Housing advocates say post-pandemic foreclosures have surged to their near pre-pandemic levels. Consequently, a growing number of families across California are losing the most valuable intergenerational wealth-building asset, their home.

Jaramillo pointed out another factor contributing to the crisis. “Many salespeople and contractors target low-income households and misrepresent costs, or they install nonfunctioning improvements like solar panels.”

Then, there are zombie mortgages.

“Second loans often taken out at the same time as a larger first lien mortgage, split to allow borrowers to avoid large down payments and apply part of the second to the down payment,” Jaramillo described the borrowing scheme.

Homeowners can contact CalHFA and speak to housing counselors or attain legal services even if they don’t meet the agency’s criteria of being low-to-moderate income.

Mary Day, an attorney at HERA, spoke alongside her client, Danny Bishop, who shared how he saved his Richmond home from foreclosure.

After his mother began suffering dementia in 2015, her sibling neglected the property they jointly owned. Soon, he began receiving citations totaling above $90,000 for code violations and property tax evasions.
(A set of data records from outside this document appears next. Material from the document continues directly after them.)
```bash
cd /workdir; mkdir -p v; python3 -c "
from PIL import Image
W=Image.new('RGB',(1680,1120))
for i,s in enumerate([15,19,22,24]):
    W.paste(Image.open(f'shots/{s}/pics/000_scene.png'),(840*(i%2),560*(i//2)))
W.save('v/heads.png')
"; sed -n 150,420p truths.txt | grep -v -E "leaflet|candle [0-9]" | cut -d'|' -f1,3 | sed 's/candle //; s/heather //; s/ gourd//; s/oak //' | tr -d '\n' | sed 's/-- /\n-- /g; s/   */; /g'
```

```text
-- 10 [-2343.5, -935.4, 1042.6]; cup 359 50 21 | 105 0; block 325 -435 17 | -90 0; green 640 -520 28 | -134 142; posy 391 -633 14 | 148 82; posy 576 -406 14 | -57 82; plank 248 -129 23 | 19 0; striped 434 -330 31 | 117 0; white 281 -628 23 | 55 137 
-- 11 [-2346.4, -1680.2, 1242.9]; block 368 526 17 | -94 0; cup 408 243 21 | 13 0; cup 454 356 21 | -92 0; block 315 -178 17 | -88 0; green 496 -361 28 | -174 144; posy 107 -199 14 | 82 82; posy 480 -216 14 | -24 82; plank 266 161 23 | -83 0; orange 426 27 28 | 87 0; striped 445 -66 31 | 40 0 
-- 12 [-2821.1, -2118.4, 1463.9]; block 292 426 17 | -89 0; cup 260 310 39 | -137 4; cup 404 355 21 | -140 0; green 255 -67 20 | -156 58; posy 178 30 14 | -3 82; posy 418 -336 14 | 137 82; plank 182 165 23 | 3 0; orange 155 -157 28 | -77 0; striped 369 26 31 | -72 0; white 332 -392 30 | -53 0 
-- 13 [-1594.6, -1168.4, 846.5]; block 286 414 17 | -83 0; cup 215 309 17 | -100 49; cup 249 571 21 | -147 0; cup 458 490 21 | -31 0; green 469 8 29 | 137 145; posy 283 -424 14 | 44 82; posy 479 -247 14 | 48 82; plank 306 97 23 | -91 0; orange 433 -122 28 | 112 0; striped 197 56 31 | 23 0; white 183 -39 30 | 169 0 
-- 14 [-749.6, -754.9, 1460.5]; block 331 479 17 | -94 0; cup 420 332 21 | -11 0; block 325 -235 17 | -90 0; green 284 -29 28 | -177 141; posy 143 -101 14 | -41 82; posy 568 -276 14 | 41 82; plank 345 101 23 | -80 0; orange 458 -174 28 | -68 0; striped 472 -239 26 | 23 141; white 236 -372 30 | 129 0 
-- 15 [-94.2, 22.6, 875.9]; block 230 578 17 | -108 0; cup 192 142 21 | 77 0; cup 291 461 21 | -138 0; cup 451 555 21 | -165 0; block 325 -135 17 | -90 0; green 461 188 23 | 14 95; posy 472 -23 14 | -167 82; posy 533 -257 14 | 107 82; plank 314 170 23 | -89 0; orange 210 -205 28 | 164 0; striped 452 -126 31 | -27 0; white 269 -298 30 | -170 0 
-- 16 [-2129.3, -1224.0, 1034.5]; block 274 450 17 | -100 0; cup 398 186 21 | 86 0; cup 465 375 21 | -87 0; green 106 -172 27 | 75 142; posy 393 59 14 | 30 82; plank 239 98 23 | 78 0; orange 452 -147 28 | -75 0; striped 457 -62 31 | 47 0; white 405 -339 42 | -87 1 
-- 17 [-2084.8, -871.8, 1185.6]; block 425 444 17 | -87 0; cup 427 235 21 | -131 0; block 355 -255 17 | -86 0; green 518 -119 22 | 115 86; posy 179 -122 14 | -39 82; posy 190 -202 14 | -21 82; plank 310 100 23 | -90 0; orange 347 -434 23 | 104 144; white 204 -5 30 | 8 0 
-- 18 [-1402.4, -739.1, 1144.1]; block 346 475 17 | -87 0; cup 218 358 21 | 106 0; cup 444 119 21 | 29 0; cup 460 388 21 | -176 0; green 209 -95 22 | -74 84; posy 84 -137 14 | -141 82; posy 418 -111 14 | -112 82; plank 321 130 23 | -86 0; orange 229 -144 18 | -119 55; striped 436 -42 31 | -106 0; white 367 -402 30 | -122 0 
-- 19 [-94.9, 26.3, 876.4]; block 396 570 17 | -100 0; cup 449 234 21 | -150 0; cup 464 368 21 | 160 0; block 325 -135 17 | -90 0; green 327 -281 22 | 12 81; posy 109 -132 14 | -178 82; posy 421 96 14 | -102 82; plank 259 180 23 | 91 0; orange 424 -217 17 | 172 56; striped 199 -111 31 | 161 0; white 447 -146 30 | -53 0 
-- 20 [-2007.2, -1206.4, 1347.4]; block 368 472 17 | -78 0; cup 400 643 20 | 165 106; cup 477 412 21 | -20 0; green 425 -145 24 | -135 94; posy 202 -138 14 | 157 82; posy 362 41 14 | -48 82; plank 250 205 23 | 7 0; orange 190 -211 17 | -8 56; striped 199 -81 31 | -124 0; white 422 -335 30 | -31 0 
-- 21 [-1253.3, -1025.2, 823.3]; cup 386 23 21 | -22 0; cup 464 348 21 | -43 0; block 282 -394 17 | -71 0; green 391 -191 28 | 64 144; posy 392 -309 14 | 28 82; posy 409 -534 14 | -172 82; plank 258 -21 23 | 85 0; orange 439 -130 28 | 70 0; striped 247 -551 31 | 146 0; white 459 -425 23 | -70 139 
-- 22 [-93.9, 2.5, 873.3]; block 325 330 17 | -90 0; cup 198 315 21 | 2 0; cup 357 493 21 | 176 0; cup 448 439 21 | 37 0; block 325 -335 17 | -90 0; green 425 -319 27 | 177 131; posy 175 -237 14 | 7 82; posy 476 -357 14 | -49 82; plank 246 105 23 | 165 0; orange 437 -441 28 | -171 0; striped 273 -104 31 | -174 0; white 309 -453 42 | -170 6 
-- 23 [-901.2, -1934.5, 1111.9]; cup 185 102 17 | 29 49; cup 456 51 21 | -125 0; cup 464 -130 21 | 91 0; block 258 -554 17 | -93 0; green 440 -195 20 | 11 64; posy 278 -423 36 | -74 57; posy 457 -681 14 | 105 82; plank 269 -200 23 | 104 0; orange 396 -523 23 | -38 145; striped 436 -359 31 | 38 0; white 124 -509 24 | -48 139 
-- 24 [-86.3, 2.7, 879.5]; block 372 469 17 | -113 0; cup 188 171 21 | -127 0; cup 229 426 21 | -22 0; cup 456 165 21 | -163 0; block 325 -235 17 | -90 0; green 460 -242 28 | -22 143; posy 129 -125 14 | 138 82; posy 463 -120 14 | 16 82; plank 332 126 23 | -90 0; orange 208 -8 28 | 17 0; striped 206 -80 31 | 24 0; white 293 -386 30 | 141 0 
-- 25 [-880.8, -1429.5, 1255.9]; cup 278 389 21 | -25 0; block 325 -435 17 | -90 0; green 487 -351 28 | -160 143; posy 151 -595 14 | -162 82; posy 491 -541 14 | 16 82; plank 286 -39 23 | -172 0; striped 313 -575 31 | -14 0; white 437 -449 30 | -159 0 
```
Day worked with the City of Richmond on Bishop’s behalf. She later found that the $56,000 her client owed for code violations was a mistake. His balance was later lowered to under $30,000.

“The larger the entity, the more resistant they are to dealing with individual situations,” said Day. “Although there’s a tax code that gives them the discretion to give relief, they told us after six months they wouldn’t provide it. California mortgage relief has been the family’s savior.”